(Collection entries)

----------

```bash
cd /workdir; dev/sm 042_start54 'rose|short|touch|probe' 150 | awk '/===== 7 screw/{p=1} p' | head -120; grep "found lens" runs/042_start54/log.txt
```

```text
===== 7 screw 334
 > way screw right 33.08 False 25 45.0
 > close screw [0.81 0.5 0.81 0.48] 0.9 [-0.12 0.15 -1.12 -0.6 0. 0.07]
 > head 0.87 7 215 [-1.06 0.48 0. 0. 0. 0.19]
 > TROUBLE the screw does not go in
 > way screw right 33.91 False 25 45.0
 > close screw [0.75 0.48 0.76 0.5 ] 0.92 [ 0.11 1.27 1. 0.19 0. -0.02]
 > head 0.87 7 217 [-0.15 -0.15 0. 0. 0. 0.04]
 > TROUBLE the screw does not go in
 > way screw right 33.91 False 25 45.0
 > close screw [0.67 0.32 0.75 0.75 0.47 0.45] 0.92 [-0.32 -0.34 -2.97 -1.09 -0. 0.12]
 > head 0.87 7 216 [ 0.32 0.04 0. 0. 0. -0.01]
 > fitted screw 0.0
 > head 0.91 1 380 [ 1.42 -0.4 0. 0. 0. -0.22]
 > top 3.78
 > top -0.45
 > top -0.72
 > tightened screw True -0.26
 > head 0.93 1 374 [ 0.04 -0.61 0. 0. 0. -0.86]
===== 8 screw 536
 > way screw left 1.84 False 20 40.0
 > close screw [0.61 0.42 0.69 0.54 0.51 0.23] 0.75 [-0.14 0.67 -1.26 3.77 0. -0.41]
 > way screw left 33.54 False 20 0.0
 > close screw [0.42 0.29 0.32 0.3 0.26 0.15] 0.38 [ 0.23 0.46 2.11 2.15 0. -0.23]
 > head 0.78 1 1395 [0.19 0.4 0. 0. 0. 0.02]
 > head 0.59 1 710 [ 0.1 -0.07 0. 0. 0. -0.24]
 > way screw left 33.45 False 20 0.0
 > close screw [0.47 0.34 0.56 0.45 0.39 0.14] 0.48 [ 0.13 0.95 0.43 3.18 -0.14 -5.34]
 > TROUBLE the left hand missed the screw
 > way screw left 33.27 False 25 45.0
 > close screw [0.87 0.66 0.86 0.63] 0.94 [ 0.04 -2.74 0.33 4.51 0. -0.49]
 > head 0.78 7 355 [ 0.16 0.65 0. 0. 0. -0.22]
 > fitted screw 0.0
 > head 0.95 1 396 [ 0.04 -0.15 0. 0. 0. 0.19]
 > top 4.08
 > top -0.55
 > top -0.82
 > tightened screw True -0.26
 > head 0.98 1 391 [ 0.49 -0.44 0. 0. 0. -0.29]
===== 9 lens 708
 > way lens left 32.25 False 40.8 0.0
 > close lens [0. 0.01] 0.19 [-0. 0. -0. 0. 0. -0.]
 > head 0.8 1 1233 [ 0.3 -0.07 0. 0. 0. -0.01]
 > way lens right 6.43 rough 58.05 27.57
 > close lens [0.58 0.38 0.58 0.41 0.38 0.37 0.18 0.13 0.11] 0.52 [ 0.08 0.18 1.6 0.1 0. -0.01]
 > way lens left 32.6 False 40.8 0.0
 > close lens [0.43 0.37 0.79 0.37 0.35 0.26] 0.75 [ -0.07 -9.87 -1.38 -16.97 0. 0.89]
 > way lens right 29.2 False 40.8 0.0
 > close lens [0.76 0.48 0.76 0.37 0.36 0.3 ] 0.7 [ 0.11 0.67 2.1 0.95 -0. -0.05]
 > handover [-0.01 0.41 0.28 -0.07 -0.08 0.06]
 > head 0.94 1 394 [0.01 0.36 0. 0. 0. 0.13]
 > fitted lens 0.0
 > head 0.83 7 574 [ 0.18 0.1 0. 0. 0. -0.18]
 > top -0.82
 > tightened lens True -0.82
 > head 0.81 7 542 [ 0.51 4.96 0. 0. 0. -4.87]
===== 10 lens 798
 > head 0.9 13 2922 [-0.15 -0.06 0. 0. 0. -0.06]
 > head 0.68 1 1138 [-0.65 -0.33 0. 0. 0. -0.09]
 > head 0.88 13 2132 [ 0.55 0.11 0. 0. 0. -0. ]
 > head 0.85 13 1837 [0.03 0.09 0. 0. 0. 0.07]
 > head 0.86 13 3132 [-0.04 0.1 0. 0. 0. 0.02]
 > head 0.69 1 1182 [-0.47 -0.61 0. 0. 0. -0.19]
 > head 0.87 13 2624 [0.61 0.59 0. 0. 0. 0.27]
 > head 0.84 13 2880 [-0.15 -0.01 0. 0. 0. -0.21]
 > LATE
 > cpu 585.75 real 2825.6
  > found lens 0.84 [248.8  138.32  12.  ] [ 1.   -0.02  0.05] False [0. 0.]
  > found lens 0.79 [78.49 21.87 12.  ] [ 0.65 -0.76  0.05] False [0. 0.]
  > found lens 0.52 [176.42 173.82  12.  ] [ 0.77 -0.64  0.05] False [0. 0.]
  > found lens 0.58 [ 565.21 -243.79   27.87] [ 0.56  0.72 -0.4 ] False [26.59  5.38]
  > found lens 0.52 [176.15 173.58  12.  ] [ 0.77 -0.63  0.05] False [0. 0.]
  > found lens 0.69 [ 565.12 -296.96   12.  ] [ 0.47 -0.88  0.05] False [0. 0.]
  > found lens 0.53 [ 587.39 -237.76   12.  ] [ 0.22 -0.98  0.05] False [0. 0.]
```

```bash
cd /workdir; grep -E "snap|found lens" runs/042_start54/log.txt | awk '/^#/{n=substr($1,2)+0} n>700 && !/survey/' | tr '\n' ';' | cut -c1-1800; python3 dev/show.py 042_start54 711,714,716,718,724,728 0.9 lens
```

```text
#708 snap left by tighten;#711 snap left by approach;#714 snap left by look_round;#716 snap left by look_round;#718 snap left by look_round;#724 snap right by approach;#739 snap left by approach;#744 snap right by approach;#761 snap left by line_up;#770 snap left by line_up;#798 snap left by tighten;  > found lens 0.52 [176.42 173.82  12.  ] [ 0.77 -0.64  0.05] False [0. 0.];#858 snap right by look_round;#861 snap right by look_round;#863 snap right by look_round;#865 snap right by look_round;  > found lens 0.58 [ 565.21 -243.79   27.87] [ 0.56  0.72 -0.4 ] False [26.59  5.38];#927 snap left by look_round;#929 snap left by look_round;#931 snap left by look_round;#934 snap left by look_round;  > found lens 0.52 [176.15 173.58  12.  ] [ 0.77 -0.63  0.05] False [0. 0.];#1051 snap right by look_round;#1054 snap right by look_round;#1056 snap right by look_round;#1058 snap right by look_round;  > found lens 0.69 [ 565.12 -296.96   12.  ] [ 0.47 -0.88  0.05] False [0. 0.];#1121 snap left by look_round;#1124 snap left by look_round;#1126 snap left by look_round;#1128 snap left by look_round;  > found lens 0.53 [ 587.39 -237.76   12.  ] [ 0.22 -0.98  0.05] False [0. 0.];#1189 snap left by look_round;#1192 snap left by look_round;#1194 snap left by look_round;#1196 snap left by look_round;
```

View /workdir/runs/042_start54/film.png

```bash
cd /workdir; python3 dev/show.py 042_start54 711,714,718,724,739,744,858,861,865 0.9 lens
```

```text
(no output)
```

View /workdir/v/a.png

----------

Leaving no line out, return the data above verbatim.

```bash
cd /workdir; dev/sm 042_start54 'rose|short|touch|probe' 150 | awk '/===== 7 screw/{p=1} p' | head -120; grep "found lens" runs/042_start54/log.txt
```

```text
===== 7 screw 334
 > way screw right 33.08 False 25 45.0
 > close screw [0.81 0.5 0.81 0.48] 0.9 [-0.12 0.15 -1.12 -0.6 0. 0.07]
 > head 0.87 7 215 [-1.06 0.48 0. 0. 0. 0.19]
 > TROUBLE the screw does not go in
 > way screw right 33.91 False 25 45.0
 > close screw [0.75 0.48 0.76 0.5 ] 0.92 [ 0.11 1.27 1. 0.19 0. -0.02]
 > head 0.87 7 217 [-0.15 -0.15 0. 0. 0. 0.04]
 > TROUBLE the screw does not go in
 > way screw right 33.91 False 25 45.0
 > close screw [0.67 0.32 0.75 0.75 0.47 0.45] 0.92 [-0.32 -0.34 -2.97 -1.09 -0. 0.12]
 > head 0.87 7 216 [ 0.32 0.04 0. 0. 0. -0.01]
 > fitted screw 0.0
 > head 0.91 1 380 [ 1.42 -0.4 0. 0. 0. -0.22]
 > top 3.78
 > top -0.45
 > top -0.72
 > tightened screw True -0.26
 > head 0.93 1 374 [ 0.04 -0.61 0. 0. 0. -0.86]
===== 8 screw 536
 > way screw left 1.84 False 20 40.0
 > close screw [0.61 0.42 0.69 0.54 0.51 0.23] 0.75 [-0.14 0.67 -1.26 3.77 0. -0.41]
 > way screw left 33.54 False 20 0.0
 > close screw [0.42 0.29 0.32 0.3 0.26 0.15] 0.38 [ 0.23 0.46 2.11 2.15 0. -0.23]
 > head 0.78 1 1395 [0.19 0.4 0. 0. 0. 0.02]
 > head 0.59 1 710 [ 0.1 -0.07 0. 0. 0. -0.24]
 > way screw left 33.45 False 20 0.0
 > close screw [0.47 0.34 0.56 0.45 0.39 0.14] 0.48 [ 0.13 0.95 0.43 3.18 -0.14 -5.34]
 > TROUBLE the left hand missed the screw
 > way screw left 33.27 False 25 45.0
 > close screw [0.87 0.66 0.86 0.63] 0.94 [ 0.04 -2.74 0.33 4.51 0. -0.49]
 > head 0.78 7 355 [ 0.16 0.65 0. 0. 0. -0.22]
 > fitted screw 0.0
 > head 0.95 1 396 [ 0.04 -0.15 0. 0. 0. 0.19]
 > top 4.08
 > top -0.55
 > top -0.82
 > tightened screw True -0.26
 > head 0.98 1 391 [ 0.49 -0.44 0. 0. 0. -0.29]
===== 9 lens 708
 > way lens left 32.25 False 40.8 0.0
 > close lens [0. 0.01] 0.19 [-0. 0. -0. 0. 0. -0.]
 > head 0.8 1 1233 [ 0.3 -0.07 0. 0. 0. -0.01]
 > way lens right 6.43 rough 58.05 27.57
 > close lens [0.58 0.38 0.58 0.41 0.38 0.37 0.18 0.13 0.11] 0.52 [ 0.08 0.18 1.6 0.1 0. -0.01]
 > way lens left 32.6 False 40.8 0.0
 > close lens [0.43 0.37 0.79 0.37 0.35 0.26] 0.75 [ -0.07 -9.87 -1.38 -16.97 0. 0.89]
 > way lens right 29.2 False 40.8 0.0
 > close lens [0.76 0.48 0.76 0.37 0.36 0.3 ] 0.7 [ 0.11 0.67 2.1 0.95 -0. -0.05]
 > handover [-0.01 0.41 0.28 -0.07 -0.08 0.06]
 > head 0.94 1 394 [0.01 0.36 0. 0. 0. 0.13]
 > fitted lens 0.0
 > head 0.83 7 574 [ 0.18 0.1 0. 0. 0. -0.18]
 > top -0.82
 > tightened lens True -0.82
 > head 0.81 7 542 [ 0.51 4.96 0. 0. 0. -4.87]
===== 10 lens 798
 > head 0.9 13 2922 [-0.15 -0.06 0. 0. 0. -0.06]
 > head 0.68 1 1138 [-0.65 -0.33 0. 0. 0. -0.09]
 > head 0.88 13 2132 [ 0.55 0.11 0. 0. 0. -0. ]
 > head 0.85 13 1837 [0.03 0.09 0. 0. 0. 0.07]
 > head 0.86 13 3132 [-0.04 0.1 0. 0. 0. 0.02]
 > head 0.69 1 1182 [-0.47 -0.61 0. 0. 0. -0.19]
 > head 0.87 13 2624 [0.61 0.59 0. 0. 0. 0.27]
 > head 0.84 13 2880 [-0.15 -0.01 0. 0. 0. -0.21]
 > LATE
 > cpu 585.75 real 2825.6
  > found lens 0.84 [248.8  138.32  12.  ] [ 1.   -0.02  0.05] False [0. 0.]
  > found lens 0.79 [78.49 21.87 12.  ] [ 0.65 -0.76  0.05] False [0. 0.]
  > found lens 0.52 [176.42 173.82  12.  ] [ 0.77 -0.64  0.05] False [0. 0.]
  > found lens 0.58 [ 565.21 -243.79   27.87] [ 0.56  0.72 -0.4 ] False [26.59  5.38]
  > found lens 0.52 [176.15 173.58  12.  ] [ 0.77 -0.63  0.05] False [0. 0.]
  > found lens 0.69 [ 565.12 -296.96   12.  ] [ 0.47 -0.88  0.05] False [0. 0.]
  > found lens 0.53 [ 587.39 -237.76   12.  ] [ 0.22 -0.98  0.05] False [0. 0.]
```

```bash
cd /workdir; grep -E "snap|found lens" runs/042_start54/log.txt | awk '/^#/{n=substr($1,2)+0} n>700 && !/survey/' | tr '\n' ';' | cut -c1-1800; python3 dev/show.py 042_start54 711,714,716,718,724,728 0.9 lens
```

```text
#708 snap left by tighten;#711 snap left by approach;#714 snap left by look_round;#716 snap left by look_round;#718 snap left by look_round;#724 snap right by approach;#739 snap left by approach;#744 snap right by approach;#761 snap left by line_up;#770 snap left by line_up;#798 snap left by tighten;  > found lens 0.52 [176.42 173.82  12.  ] [ 0.77 -0.64  0.05] False [0. 0.];#858 snap right by look_round;#861 snap right by look_round;#863 snap right by look_round;#865 snap right by look_round;  > found lens 0.58 [ 565.21 -243.79   27.87] [ 0.56  0.72 -0.4 ] False [26.59  5.38];#927 snap left by look_round;#929 snap left by look_round;#931 snap left by look_round;#934 snap left by look_round;  > found lens 0.52 [176.15 173.58  12.  ] [ 0.77 -0.63  0.05] False [0. 0.];#1051 snap right by look_round;#1054 snap right by look_round;#1056 snap right by look_round;#1058 snap right by look_round;  > found lens 0.69 [ 565.12 -296.96   12.  ] [ 0.47 -0.88  0.05] False [0. 0.];#1121 snap left by look_round;#1124 snap left by look_round;#1126 snap left by look_round;#1128 snap left by look_round;  > found lens 0.53 [ 587.39 -237.76   12.  ] [ 0.22 -0.98  0.05] False [0. 0.];#1189 snap left by look_round;#1192 snap left by look_round;#1194 snap left by look_round;#1196 snap left by look_round;
```

View /workdir/runs/042_start54/film.png

```bash
cd /workdir; python3 dev/show.py 042_start54 711,714,718,724,739,744,858,861,865 0.9 lens
```

```text
(no output)
```

View /workdir/v/a.png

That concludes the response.